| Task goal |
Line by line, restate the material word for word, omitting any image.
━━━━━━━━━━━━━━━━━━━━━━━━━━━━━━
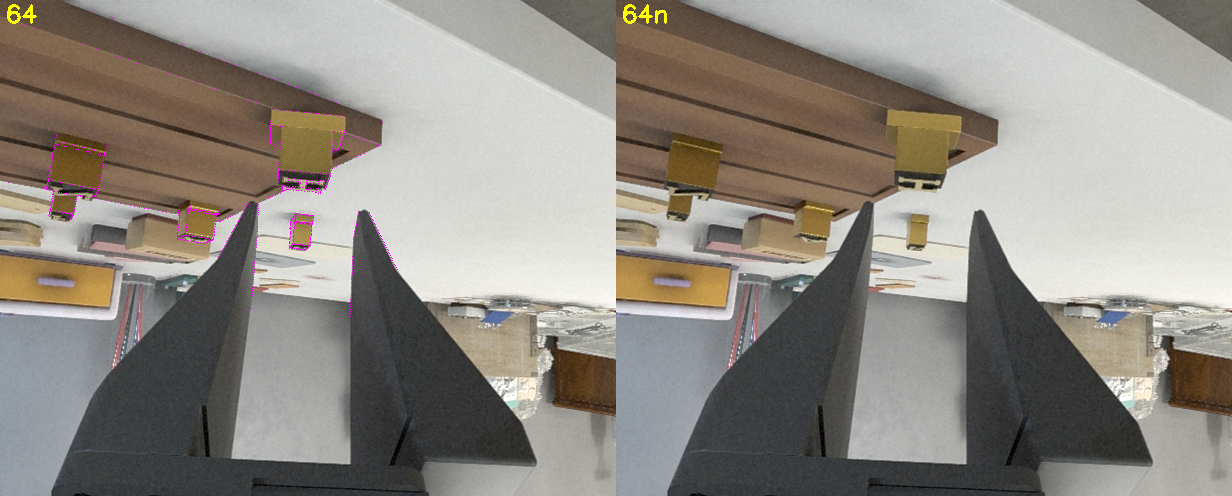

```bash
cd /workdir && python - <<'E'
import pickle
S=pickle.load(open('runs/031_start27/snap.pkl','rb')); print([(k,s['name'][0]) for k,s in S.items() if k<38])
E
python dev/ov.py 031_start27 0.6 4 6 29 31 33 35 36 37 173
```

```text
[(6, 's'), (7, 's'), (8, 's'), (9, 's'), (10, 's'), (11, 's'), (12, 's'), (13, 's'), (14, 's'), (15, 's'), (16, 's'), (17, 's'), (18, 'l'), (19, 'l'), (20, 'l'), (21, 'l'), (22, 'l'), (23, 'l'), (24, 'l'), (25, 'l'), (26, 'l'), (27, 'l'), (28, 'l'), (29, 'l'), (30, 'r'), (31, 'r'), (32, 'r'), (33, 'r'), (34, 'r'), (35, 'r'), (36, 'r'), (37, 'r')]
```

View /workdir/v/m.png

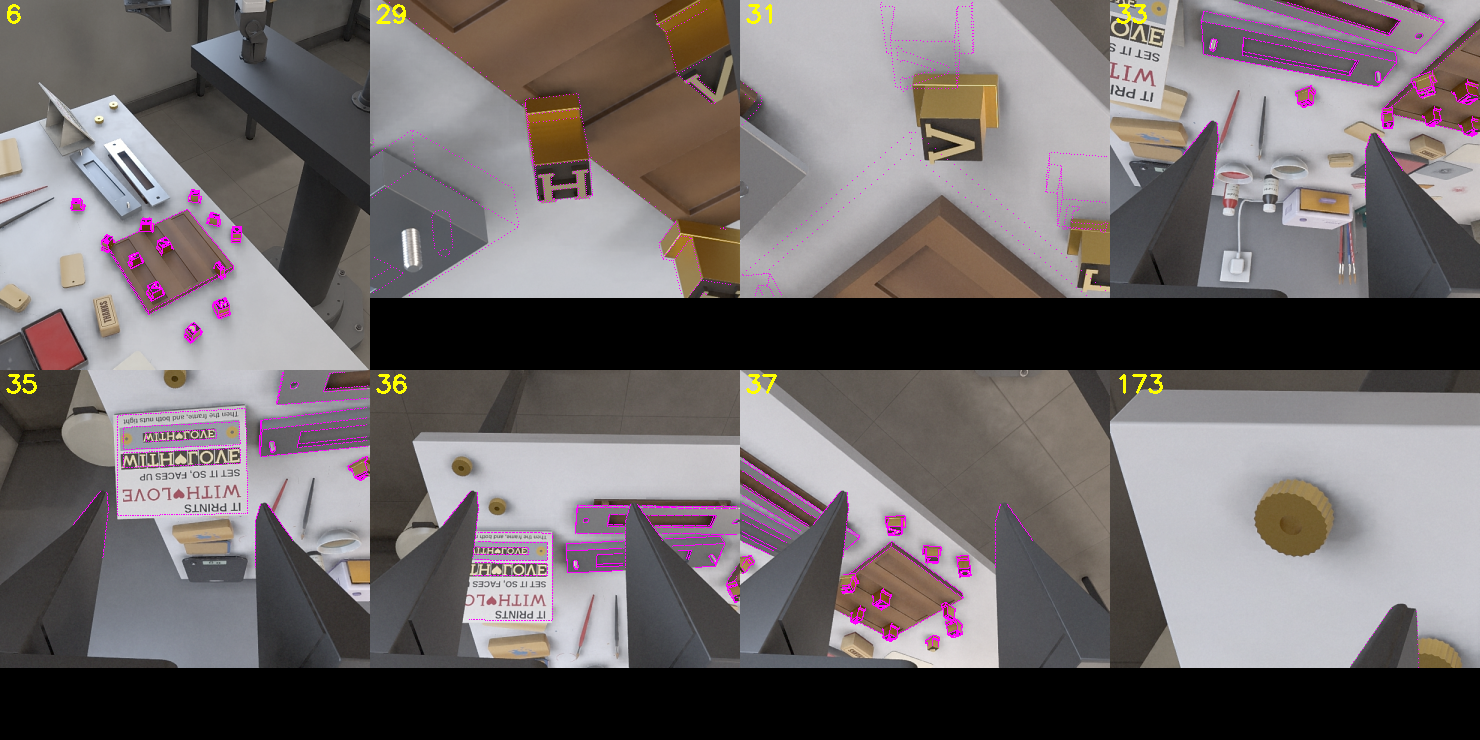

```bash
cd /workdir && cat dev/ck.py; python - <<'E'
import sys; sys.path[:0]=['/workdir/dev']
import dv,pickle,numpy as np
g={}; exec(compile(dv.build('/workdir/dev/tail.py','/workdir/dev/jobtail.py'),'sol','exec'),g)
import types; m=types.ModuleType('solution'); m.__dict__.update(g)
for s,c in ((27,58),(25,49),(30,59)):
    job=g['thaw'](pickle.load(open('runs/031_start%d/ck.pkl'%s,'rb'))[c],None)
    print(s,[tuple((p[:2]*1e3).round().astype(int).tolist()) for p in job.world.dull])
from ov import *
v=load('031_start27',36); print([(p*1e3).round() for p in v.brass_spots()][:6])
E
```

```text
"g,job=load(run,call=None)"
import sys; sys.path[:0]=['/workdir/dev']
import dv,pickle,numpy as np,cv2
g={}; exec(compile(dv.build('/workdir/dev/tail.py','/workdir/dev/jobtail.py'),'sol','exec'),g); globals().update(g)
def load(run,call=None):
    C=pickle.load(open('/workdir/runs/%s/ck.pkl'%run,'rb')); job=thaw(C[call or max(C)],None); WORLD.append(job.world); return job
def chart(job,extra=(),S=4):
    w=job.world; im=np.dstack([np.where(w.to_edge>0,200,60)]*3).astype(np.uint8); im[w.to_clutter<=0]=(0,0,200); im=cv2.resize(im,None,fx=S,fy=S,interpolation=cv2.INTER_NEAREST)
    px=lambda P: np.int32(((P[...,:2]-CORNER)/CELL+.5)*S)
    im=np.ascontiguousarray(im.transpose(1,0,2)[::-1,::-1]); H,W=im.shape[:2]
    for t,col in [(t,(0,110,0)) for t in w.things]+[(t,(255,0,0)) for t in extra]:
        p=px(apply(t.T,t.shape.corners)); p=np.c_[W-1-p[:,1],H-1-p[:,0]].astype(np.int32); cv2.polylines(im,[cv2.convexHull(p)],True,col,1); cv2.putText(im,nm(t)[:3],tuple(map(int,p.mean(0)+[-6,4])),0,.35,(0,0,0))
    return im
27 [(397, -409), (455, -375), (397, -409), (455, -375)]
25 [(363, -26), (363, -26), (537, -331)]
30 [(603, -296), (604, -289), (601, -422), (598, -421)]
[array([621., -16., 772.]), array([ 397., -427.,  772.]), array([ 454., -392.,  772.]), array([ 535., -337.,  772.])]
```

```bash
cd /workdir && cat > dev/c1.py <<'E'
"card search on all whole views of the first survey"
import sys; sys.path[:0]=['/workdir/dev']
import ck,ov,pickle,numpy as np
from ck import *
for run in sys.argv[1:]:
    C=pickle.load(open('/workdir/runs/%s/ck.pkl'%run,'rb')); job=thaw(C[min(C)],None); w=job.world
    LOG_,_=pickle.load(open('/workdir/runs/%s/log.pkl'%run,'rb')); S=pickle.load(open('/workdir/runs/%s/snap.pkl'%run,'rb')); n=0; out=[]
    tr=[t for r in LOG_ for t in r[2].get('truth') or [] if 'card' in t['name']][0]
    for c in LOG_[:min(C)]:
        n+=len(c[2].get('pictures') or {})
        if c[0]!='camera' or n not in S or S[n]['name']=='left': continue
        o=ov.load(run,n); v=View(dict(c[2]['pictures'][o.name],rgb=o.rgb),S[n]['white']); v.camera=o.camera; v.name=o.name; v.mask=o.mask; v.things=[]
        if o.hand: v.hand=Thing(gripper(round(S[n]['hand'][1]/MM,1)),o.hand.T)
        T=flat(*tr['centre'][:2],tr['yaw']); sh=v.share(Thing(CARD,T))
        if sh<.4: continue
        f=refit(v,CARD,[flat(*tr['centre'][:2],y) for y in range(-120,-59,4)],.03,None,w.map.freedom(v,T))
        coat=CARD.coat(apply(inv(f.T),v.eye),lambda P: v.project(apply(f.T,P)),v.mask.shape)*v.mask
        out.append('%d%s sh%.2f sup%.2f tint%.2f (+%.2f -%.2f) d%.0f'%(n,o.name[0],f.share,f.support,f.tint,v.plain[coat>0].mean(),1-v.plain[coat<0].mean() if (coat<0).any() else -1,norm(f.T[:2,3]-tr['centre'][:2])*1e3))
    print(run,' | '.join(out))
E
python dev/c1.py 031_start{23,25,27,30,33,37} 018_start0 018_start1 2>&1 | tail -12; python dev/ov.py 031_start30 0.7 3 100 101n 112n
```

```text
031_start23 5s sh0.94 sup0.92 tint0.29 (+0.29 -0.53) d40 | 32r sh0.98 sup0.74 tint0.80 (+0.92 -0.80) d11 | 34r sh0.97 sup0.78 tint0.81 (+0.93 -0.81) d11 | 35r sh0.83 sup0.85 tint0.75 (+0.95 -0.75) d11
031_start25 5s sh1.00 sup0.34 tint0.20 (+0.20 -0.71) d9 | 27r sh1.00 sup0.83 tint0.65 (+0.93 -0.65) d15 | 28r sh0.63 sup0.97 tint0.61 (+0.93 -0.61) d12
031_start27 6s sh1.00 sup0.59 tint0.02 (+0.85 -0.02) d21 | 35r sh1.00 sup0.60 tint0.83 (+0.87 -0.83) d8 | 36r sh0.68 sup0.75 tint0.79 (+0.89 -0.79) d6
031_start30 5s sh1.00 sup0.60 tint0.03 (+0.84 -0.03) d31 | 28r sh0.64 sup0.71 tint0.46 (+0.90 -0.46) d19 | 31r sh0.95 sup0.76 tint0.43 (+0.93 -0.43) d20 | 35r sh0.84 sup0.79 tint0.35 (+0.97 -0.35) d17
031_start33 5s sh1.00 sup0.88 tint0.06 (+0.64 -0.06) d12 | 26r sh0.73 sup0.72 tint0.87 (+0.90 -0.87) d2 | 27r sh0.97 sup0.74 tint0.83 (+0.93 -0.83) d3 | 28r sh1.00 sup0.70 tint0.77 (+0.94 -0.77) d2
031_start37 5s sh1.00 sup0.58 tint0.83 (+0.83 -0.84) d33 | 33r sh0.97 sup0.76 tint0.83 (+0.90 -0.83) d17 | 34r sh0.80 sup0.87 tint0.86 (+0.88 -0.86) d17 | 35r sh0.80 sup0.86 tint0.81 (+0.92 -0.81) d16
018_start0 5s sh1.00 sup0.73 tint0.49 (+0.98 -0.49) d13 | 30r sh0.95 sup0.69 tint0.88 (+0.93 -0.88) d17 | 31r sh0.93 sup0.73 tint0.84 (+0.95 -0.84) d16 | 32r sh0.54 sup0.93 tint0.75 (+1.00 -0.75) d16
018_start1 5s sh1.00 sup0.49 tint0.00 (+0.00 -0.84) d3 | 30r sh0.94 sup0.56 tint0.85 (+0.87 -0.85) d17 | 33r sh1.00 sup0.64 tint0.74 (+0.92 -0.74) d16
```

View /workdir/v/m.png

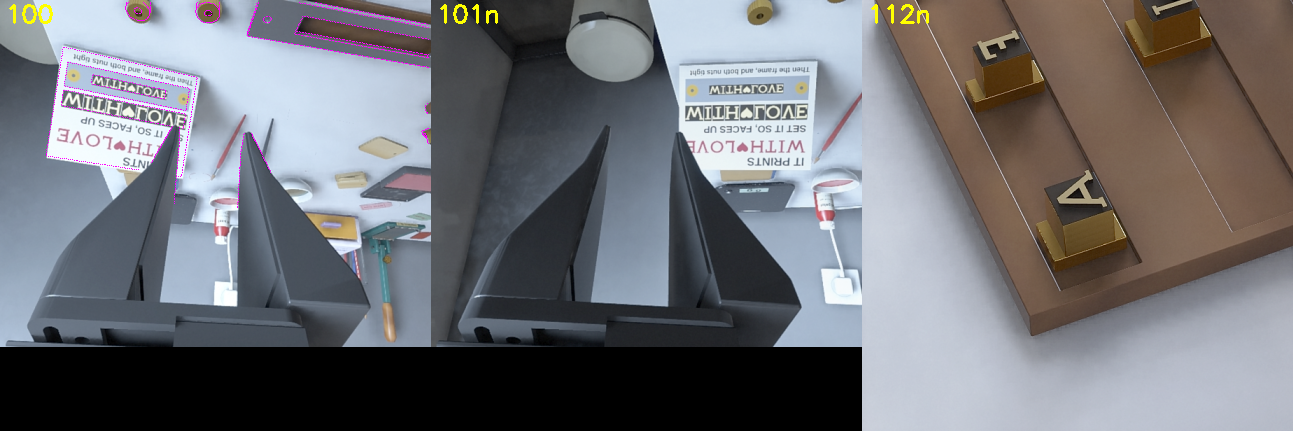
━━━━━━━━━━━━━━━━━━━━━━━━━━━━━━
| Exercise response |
```bash
cd /workdir && python - <<'E'
import pickle
S=pickle.load(open('runs/031_start27/snap.pkl','rb')); print([(k,s['name'][0]) for k,s in S.items() if k<38])
E
python dev/ov.py 031_start27 0.6 4 6 29 31 33 35 36 37 173
```

```text
[(6, 's'), (7, 's'), (8, 's'), (9, 's'), (10, 's'), (11, 's'), (12, 's'), (13, 's'), (14, 's'), (15, 's'), (16, 's'), (17, 's'), (18, 'l'), (19, 'l'), (20, 'l'), (21, 'l'), (22, 'l'), (23, 'l'), (24, 'l'), (25, 'l'), (26, 'l'), (27, 'l'), (28, 'l'), (29, 'l'), (30, 'r'), (31, 'r'), (32, 'r'), (33, 'r'), (34, 'r'), (35, 'r'), (36, 'r'), (37, 'r')]
```

View /workdir/v/m.png


```bash
cd /workdir && cat dev/ck.py; python - <<'E'
import sys; sys.path[:0]=['/workdir/dev']
import dv,pickle,numpy as np
g={}; exec(compile(dv.build('/workdir/dev/tail.py','/workdir/dev/jobtail.py'),'sol','exec'),g)
import types; m=types.ModuleType('solution'); m.__dict__.update(g)
for s,c in ((27,58),(25,49),(30,59)):
    job=g['thaw'](pickle.load(open('runs/031_start%d/ck.pkl'%s,'rb'))[c],None)
    print(s,[tuple((p[:2]*1e3).round().astype(int).tolist()) for p in job.world.dull])
from ov import *
v=load('031_start27',36); print([(p*1e3).round() for p in v.brass_spots()][:6])
E
```

```text
"g,job=load(run,call=None)"
import sys; sys.path[:0]=['/workdir/dev']
import dv,pickle,numpy as np,cv2
g={}; exec(compile(dv.build('/workdir/dev/tail.py','/workdir/dev/jobtail.py'),'sol','exec'),g); globals().update(g)
def load(run,call=None):
    C=pickle.load(open('/workdir/runs/%s/ck.pkl'%run,'rb')); job=thaw(C[call or max(C)],None); WORLD.append(job.world); return job
def chart(job,extra=(),S=4):
    w=job.world; im=np.dstack([np.where(w.to_edge>0,200,60)]*3).astype(np.uint8); im[w.to_clutter<=0]=(0,0,200); im=cv2.resize(im,None,fx=S,fy=S,interpolation=cv2.INTER_NEAREST)
    px=lambda P: np.int32(((P[...,:2]-CORNER)/CELL+.5)*S)
    im=np.ascontiguousarray(im.transpose(1,0,2)[::-1,::-1]); H,W=im.shape[:2]
    for t,col in [(t,(0,110,0)) for t in w.things]+[(t,(255,0,0)) for t in extra]:
        p=px(apply(t.T,t.shape.corners)); p=np.c_[W-1-p[:,1],H-1-p[:,0]].astype(np.int32); cv2.polylines(im,[cv2.convexHull(p)],True,col,1); cv2.putText(im,nm(t)[:3],tuple(map(int,p.mean(0)+[-6,4])),0,.35,(0,0,0))
    return im
27 [(397, -409), (455, -375), (397, -409), (455, -375)]
25 [(363, -26), (363, -26), (537, -331)]
30 [(603, -296), (604, -289), (601, -422), (598, -421)]
[array([621., -16., 772.]), array([ 397., -427.,  772.]), array([ 454., -392.,  772.]), array([ 535., -337.,  772.])]
```

```bash
cd /workdir && cat > dev/c1.py <<'E'
"card search on all whole views of the first survey"
import sys; sys.path[:0]=['/workdir/dev']
import ck,ov,pickle,numpy as np
from ck import *
for run in sys.argv[1:]:
    C=pickle.load(open('/workdir/runs/%s/ck.pkl'%run,'rb')); job=thaw(C[min(C)],None); w=job.world
    LOG_,_=pickle.load(open('/workdir/runs/%s/log.pkl'%run,'rb')); S=pickle.load(open('/workdir/runs/%s/snap.pkl'%run,'rb')); n=0; out=[]
    tr=[t for r in LOG_ for t in r[2].get('truth') or [] if 'card' in t['name']][0]
    for c in LOG_[:min(C)]:
        n+=len(c[2].get('pictures') or {})
        if c[0]!='camera' or n not in S or S[n]['name']=='left': continue
        o=ov.load(run,n); v=View(dict(c[2]['pictures'][o.name],rgb=o.rgb),S[n]['white']); v.camera=o.camera; v.name=o.name; v.mask=o.mask; v.things=[]
        if o.hand: v.hand=Thing(gripper(round(S[n]['hand'][1]/MM,1)),o.hand.T)
        T=flat(*tr['centre'][:2],tr['yaw']); sh=v.share(Thing(CARD,T))
        if sh<.4: continue
        f=refit(v,CARD,[flat(*tr['centre'][:2],y) for y in range(-120,-59,4)],.03,None,w.map.freedom(v,T))
        coat=CARD.coat(apply(inv(f.T),v.eye),lambda P: v.project(apply(f.T,P)),v.mask.shape)*v.mask
        out.append('%d%s sh%.2f sup%.2f tint%.2f (+%.2f -%.2f) d%.0f'%(n,o.name[0],f.share,f.support,f.tint,v.plain[coat>0].mean(),1-v.plain[coat<0].mean() if (coat<0).any() else -1,norm(f.T[:2,3]-tr['centre'][:2])*1e3))
    print(run,' | '.join(out))
E
python dev/c1.py 031_start{23,25,27,30,33,37} 018_start0 018_start1 2>&1 | tail -12; python dev/ov.py 031_start30 0.7 3 100 101n 112n
```

```text
031_start23 5s sh0.94 sup0.92 tint0.29 (+0.29 -0.53) d40 | 32r sh0.98 sup0.74 tint0.80 (+0.92 -0.80) d11 | 34r sh0.97 sup0.78 tint0.81 (+0.93 -0.81) d11 | 35r sh0.83 sup0.85 tint0.75 (+0.95 -0.75) d11
031_start25 5s sh1.00 sup0.34 tint0.20 (+0.20 -0.71) d9 | 27r sh1.00 sup0.83 tint0.65 (+0.93 -0.65) d15 | 28r sh0.63 sup0.97 tint0.61 (+0.93 -0.61) d12
031_start27 6s sh1.00 sup0.59 tint0.02 (+0.85 -0.02) d21 | 35r sh1.00 sup0.60 tint0.83 (+0.87 -0.83) d8 | 36r sh0.68 sup0.75 tint0.79 (+0.89 -0.79) d6
031_start30 5s sh1.00 sup0.60 tint0.03 (+0.84 -0.03) d31 | 28r sh0.64 sup0.71 tint0.46 (+0.90 -0.46) d19 | 31r sh0.95 sup0.76 tint0.43 (+0.93 -0.43) d20 | 35r sh0.84 sup0.79 tint0.35 (+0.97 -0.35) d17
031_start33 5s sh1.00 sup0.88 tint0.06 (+0.64 -0.06) d12 | 26r sh0.73 sup0.72 tint0.87 (+0.90 -0.87) d2 | 27r sh0.97 sup0.74 tint0.83 (+0.93 -0.83) d3 | 28r sh1.00 sup0.70 tint0.77 (+0.94 -0.77) d2
031_start37 5s sh1.00 sup0.58 tint0.83 (+0.83 -0.84) d33 | 33r sh0.97 sup0.76 tint0.83 (+0.90 -0.83) d17 | 34r sh0.80 sup0.87 tint0.86 (+0.88 -0.86) d17 | 35r sh0.80 sup0.86 tint0.81 (+0.92 -0.81) d16
018_start0 5s sh1.00 sup0.73 tint0.49 (+0.98 -0.49) d13 | 30r sh0.95 sup0.69 tint0.88 (+0.93 -0.88) d17 | 31r sh0.93 sup0.73 tint0.84 (+0.95 -0.84) d16 | 32r sh0.54 sup0.93 tint0.75 (+1.00 -0.75) d16
018_start1 5s sh1.00 sup0.49 tint0.00 (+0.00 -0.84) d3 | 30r sh0.94 sup0.56 tint0.85 (+0.87 -0.85) d17 | 33r sh1.00 sup0.64 tint0.74 (+0.92 -0.74) d16
```

View /workdir/v/m.png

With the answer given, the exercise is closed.